Su mujer estaba cansada de discutir por algo que sin ninguna duda les había hecho un daño enorme, pero él estaba cada vez más sumido en aquella fuente de información. Necesitaba beber del optimismo de las cifras como el aire que respiraba. Necesitaba explicarlo todo con una razón objetiva y desinteresada. Después de un silencio de varios minutos, ella dijo:

—Me han bajado el sueldo.
—Eso seguro que es debido a la flexibilidad temporal que permite…
—¿Escuchas algo de lo que te digo?
—Solo es cuestión de tiempo.
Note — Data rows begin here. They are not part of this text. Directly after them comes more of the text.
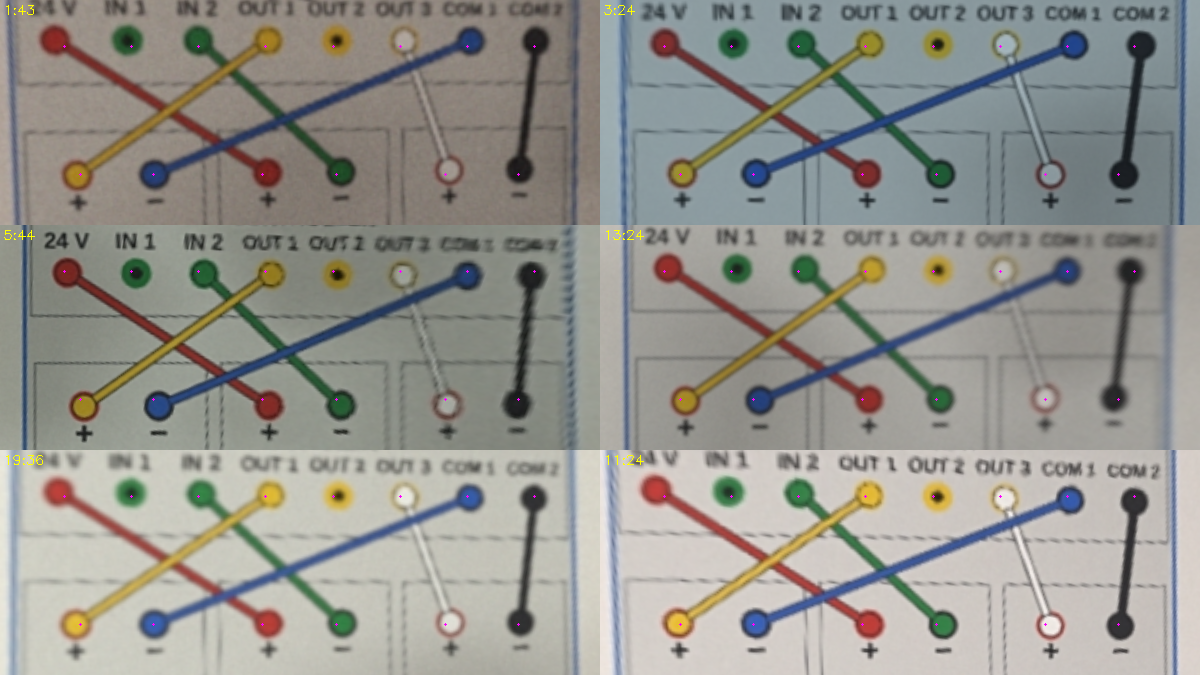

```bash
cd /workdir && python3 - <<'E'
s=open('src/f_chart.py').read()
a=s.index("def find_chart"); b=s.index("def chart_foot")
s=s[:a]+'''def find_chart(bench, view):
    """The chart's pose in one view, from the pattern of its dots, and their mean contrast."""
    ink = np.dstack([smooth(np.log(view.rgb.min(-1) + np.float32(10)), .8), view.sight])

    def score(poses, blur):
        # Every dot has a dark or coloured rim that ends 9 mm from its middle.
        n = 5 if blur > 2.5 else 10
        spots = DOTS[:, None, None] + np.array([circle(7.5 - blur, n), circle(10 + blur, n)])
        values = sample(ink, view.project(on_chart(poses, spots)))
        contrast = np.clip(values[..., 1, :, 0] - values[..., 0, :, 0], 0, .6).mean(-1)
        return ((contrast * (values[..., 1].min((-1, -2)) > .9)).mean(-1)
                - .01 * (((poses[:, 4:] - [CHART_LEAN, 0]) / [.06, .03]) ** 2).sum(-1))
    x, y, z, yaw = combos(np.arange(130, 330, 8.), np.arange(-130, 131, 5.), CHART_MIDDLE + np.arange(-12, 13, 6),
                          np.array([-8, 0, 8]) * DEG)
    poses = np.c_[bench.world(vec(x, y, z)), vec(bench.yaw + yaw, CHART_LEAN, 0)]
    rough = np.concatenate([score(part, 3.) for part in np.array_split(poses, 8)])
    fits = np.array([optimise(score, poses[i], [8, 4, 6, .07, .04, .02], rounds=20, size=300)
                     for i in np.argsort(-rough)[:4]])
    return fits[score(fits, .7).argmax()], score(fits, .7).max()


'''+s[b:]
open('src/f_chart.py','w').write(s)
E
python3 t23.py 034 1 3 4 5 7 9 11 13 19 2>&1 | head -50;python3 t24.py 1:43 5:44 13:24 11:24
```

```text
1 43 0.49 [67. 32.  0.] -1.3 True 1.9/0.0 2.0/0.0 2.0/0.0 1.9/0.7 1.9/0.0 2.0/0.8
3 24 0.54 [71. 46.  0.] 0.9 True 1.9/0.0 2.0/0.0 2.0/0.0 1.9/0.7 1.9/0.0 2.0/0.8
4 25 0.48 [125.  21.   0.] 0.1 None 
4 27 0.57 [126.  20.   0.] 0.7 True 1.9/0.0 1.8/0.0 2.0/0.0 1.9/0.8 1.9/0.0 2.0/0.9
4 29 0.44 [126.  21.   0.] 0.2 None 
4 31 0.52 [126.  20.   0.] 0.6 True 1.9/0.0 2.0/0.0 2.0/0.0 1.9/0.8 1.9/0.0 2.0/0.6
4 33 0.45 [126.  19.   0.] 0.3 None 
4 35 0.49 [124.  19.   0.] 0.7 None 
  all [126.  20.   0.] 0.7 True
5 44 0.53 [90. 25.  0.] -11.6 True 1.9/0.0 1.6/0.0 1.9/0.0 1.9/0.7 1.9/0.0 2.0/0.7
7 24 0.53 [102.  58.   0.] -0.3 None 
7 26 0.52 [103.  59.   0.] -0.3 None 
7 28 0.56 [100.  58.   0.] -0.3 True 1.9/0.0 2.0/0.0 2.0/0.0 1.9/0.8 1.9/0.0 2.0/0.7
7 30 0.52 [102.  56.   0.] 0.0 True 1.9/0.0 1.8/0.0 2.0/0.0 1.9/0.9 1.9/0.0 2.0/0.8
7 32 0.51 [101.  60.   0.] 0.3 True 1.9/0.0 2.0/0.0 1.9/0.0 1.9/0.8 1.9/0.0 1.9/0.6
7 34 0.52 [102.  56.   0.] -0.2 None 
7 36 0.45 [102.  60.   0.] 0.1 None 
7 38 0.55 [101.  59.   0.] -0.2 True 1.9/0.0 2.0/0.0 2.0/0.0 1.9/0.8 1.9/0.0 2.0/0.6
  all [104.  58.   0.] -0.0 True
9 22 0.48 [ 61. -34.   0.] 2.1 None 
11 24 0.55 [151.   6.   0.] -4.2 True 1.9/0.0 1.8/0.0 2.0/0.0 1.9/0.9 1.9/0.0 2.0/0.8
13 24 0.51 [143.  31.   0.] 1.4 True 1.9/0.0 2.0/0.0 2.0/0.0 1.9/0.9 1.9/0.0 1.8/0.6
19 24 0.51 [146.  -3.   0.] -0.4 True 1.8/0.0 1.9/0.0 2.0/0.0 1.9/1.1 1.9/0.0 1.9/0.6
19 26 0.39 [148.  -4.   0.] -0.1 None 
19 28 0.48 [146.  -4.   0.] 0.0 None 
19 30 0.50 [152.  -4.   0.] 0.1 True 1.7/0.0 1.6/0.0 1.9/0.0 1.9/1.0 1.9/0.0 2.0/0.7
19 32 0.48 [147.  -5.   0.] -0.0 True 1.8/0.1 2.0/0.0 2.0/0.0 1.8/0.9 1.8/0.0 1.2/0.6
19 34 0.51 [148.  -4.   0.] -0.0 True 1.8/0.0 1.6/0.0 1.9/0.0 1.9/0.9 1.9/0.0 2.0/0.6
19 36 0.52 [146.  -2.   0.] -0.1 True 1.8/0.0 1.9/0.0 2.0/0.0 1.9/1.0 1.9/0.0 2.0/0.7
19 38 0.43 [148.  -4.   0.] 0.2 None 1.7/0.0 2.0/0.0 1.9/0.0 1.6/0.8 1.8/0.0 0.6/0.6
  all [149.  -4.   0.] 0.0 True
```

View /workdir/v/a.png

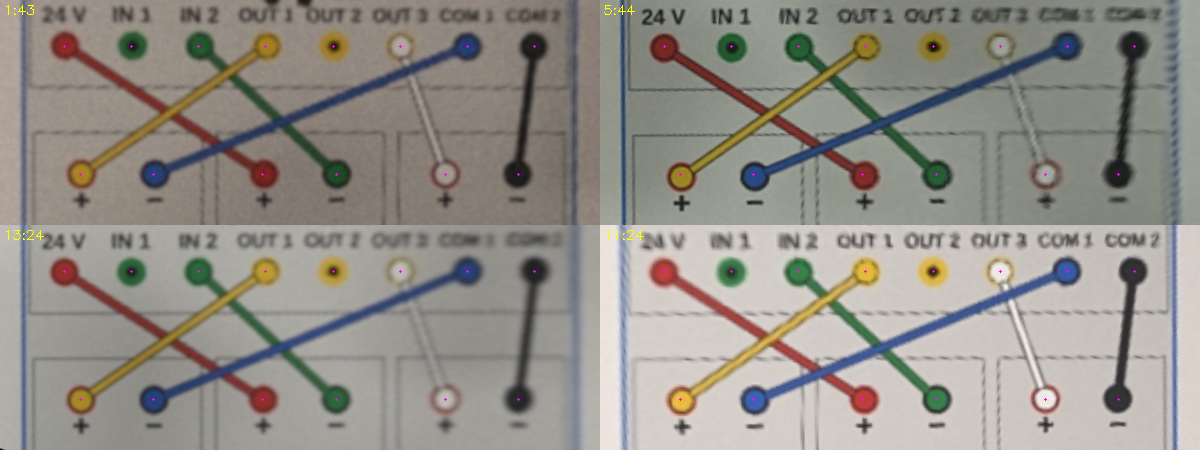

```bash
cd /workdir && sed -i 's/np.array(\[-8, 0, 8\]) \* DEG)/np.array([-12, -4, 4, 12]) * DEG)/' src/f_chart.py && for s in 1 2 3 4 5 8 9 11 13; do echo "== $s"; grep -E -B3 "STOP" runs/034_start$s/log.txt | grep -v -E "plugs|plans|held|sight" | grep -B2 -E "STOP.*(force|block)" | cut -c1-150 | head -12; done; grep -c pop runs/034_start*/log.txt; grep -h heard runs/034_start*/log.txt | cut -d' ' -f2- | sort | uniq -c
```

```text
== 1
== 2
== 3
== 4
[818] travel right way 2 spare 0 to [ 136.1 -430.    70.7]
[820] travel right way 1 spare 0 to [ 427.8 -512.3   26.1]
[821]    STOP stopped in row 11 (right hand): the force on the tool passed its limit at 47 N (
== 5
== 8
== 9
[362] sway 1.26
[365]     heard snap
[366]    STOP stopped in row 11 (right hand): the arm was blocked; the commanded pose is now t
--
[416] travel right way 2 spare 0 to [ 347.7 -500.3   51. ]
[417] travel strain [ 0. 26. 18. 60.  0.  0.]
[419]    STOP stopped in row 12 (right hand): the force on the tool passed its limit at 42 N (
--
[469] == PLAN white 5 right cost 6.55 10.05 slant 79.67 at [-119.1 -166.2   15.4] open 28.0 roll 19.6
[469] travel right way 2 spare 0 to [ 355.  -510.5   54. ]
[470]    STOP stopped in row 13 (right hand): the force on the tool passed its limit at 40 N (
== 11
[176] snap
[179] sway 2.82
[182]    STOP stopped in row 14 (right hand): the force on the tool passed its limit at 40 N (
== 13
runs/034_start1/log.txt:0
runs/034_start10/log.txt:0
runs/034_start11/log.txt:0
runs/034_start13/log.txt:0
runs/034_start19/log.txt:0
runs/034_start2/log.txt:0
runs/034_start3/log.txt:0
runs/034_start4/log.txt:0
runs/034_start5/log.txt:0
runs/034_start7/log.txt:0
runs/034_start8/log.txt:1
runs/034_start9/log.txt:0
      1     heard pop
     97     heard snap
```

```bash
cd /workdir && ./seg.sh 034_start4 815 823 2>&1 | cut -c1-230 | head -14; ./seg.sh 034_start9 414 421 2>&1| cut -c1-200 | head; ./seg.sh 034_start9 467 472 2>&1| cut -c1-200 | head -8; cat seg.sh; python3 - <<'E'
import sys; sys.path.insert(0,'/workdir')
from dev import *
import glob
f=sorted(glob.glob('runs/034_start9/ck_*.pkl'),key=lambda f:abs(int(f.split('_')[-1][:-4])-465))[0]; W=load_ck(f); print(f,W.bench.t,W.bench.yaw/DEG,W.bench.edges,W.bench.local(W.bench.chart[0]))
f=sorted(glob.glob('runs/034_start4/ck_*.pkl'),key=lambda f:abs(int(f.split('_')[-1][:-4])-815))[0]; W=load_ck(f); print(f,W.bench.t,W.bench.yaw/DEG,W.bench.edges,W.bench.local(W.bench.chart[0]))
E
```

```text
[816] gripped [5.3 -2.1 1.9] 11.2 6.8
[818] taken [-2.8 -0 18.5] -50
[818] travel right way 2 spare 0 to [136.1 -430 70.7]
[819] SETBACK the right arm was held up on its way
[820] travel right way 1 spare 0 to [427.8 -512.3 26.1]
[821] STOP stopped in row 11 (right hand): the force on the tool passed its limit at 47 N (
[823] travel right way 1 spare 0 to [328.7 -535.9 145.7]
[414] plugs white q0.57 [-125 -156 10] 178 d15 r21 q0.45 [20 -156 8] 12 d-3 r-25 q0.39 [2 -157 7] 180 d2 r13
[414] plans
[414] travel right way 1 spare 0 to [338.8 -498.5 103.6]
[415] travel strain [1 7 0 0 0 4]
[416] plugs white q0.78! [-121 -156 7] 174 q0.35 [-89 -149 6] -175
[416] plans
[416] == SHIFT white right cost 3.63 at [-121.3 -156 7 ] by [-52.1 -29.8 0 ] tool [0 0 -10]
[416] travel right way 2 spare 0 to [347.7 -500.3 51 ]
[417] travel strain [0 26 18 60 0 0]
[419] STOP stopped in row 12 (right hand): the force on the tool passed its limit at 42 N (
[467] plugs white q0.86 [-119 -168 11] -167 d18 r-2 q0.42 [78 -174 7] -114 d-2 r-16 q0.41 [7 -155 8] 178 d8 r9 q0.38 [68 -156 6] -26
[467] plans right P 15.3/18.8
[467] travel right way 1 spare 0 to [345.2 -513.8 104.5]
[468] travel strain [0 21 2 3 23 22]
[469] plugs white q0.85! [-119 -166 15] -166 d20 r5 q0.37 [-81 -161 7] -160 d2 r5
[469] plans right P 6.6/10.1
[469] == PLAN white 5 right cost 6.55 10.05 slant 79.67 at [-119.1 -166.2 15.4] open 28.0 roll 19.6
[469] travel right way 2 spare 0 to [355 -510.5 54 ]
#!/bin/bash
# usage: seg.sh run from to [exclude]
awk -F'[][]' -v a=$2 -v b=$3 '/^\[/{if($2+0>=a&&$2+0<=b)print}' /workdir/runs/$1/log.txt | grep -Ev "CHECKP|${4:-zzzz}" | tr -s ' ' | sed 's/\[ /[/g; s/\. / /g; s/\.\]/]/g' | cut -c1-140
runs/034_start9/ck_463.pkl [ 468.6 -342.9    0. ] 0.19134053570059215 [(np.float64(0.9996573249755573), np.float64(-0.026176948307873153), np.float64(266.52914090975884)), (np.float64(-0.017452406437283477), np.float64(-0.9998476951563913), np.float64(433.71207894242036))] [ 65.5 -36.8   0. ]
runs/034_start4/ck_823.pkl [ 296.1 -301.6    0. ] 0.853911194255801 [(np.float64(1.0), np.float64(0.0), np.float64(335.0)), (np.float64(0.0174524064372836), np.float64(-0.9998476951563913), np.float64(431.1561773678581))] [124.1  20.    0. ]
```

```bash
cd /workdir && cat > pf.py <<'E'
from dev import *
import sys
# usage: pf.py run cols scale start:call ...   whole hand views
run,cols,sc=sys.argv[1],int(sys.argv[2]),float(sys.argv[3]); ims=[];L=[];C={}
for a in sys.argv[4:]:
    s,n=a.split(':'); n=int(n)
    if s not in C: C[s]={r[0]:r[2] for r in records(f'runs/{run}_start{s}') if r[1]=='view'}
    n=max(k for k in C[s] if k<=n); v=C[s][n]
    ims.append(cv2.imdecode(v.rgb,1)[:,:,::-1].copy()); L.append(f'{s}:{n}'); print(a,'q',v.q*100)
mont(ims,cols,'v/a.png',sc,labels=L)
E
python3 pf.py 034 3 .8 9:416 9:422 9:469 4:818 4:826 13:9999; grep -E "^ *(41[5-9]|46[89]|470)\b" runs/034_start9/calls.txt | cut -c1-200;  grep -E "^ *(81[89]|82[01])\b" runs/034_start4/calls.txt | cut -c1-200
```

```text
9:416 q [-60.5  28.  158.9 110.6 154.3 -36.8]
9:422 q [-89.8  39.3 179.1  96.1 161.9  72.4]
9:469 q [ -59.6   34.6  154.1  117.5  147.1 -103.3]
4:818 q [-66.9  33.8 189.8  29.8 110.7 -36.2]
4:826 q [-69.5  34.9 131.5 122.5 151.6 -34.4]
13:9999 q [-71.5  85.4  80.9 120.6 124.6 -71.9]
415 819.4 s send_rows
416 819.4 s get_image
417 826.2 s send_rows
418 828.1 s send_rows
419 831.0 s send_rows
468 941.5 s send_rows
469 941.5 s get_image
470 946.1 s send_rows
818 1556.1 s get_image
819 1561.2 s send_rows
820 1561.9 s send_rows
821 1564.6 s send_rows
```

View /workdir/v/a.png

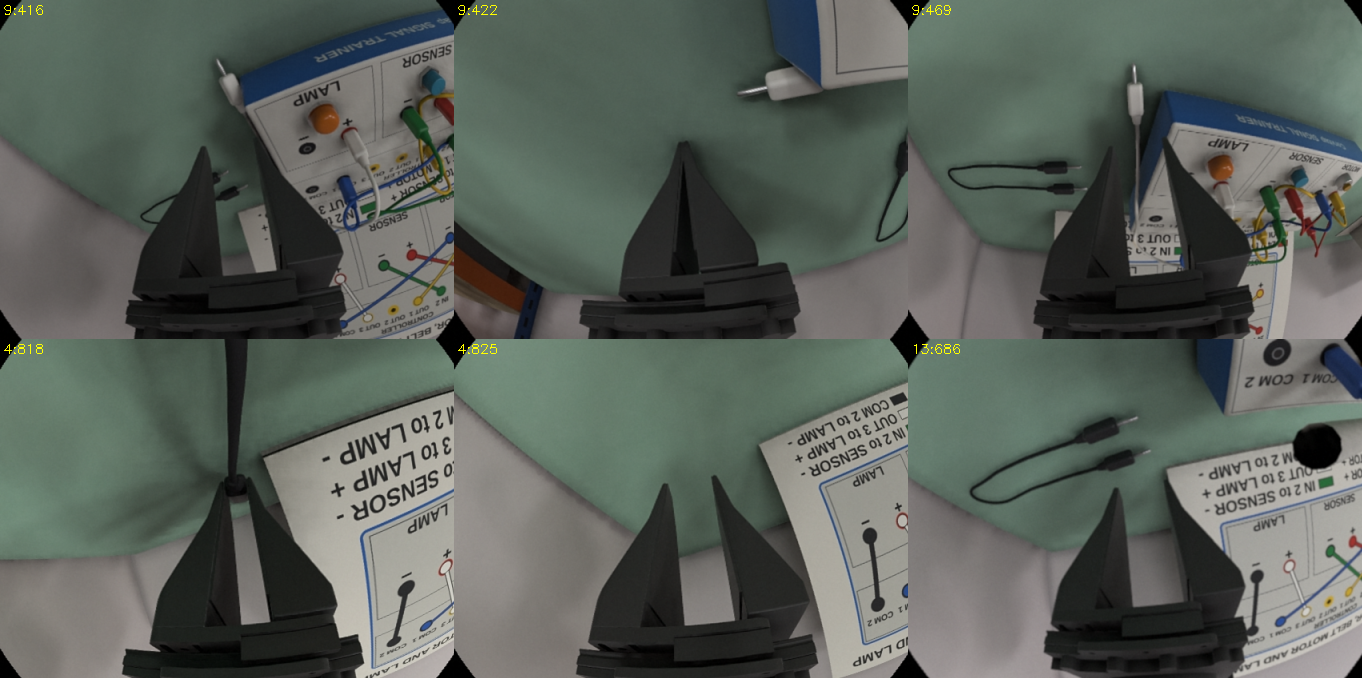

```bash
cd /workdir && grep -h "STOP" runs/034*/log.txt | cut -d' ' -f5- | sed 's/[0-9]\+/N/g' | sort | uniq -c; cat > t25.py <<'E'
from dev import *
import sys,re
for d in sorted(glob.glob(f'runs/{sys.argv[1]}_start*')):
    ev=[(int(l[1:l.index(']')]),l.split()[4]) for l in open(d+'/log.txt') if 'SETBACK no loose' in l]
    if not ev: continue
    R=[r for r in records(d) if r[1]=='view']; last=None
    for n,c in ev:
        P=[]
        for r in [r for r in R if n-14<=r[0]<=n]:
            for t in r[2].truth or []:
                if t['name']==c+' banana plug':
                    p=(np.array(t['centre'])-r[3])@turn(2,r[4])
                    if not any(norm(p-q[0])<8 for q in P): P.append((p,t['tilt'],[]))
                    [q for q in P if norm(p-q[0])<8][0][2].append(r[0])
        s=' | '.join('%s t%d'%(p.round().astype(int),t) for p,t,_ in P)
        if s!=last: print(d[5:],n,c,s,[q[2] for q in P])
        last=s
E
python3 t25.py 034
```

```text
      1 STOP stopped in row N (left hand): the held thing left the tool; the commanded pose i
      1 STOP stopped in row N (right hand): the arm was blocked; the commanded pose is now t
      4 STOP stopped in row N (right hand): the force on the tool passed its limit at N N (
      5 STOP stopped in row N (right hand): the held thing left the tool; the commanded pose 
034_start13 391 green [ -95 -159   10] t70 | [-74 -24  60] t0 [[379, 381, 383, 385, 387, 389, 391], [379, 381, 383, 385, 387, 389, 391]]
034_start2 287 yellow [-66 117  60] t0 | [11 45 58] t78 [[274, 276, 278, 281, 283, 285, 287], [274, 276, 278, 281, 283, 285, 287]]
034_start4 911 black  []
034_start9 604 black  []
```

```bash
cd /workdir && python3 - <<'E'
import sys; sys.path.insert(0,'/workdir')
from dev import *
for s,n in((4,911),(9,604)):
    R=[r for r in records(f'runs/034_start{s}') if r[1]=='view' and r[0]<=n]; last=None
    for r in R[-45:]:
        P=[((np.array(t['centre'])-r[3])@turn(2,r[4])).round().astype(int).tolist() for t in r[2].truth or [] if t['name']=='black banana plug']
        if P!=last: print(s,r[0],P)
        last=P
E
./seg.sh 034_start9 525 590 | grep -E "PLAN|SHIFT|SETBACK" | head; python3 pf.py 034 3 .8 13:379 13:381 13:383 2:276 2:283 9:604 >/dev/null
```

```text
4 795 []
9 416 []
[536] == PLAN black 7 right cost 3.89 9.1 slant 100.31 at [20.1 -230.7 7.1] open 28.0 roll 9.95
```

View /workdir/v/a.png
Es una reforma necesaria que todos…

Su mujer salió de la sala sin querer oír nada más. La televisión seguía sonando y los expertos opinaban sobre la nueva reforma que iba a traer más flexibilidad al mercado. Era un paso necesario para poder recuperar derechos en un futuro. ¡Tenía tanta lógica! ¡No era posible que todos los expertos se equivocaran! ¿Por qué ella no quería entenderlo? Había que pensar en el bien común.

Meses después, él siguió bajando al mismo parque. En el camino, le pareció ver a más gente pidiendo dinero por la calle y recordaba las plazas algo mejor conservadas, pero creyó que no eran más que ilusiones de un pasado borroso. Hacía varias semanas que su mujer le había dejado. Ahora vivía del poco dinero que sus padres tenían ahorrado puesto que las prestaciones por desempleo habían desaparecido completamente. Gracias a gente como él, la recesión no había provocado una alteración en el orden. ¡Menos mal! Porque todo iba mejor cada día, las cifras seguían en verde y las reformas funcionaban. Abrió el último número de la revista económica y sin dudarlo, se metió su dosis diaria.